研究実績の概要 |
a)For removing photometric outliers in the texturing of multi-view stereo reconstructions, we looked into mathematical techniques that perform rank reduction on matrices of observations with high data redundancy while also detecting outliers. We have generated some initial datasets, both synthetically rendered and real-world multi-view stereo datasets that suffer from the outlier problems we try to tackle. Currently we are looking into methods that jointly perform rank reduction and image alignment since misalignment influences outlier removal and vice versa.
b)We developed a method for calibrating point light source positions, which is required for image-based modeling techniques such as photometric stereo. Previous works on this are expensive to set up and tedious to use. Our method works with needle pins that cast shadows on a flat board. Given shadow observations under enough board poses, we can jointly estimate light and needle pin positions. The work is scientifically interesting because it shows a mathematical connection between point lights, pinhole cameras and structure from motion.

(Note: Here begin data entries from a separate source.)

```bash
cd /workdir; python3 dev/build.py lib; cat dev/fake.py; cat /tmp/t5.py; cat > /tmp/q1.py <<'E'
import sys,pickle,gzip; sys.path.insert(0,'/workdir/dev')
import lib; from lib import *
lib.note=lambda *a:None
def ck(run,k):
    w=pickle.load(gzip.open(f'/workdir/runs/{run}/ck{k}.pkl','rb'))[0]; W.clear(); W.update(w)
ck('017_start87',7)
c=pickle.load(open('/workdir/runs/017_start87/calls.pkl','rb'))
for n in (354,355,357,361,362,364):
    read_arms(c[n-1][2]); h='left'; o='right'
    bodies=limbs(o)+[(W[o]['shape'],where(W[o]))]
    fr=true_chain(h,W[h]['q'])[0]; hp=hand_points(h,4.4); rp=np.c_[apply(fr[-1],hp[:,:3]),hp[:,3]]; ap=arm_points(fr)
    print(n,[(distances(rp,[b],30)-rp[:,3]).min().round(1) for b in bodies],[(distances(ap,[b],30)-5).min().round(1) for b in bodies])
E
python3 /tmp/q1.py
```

c)WeI started collaborating in a project where we analyze the auto-recalibration of stereo fisheye cameras. This is highly relevant, e.g., in autonomous driving or consumer products, where fisheye lenses provide better overview over the scene. It seems that, in contrast to the well-studied pinhole and radial distortion camera models, fisheye models do not exhibit a mathematical ambiguity between camera intrinsics and extrinsics during the calibration.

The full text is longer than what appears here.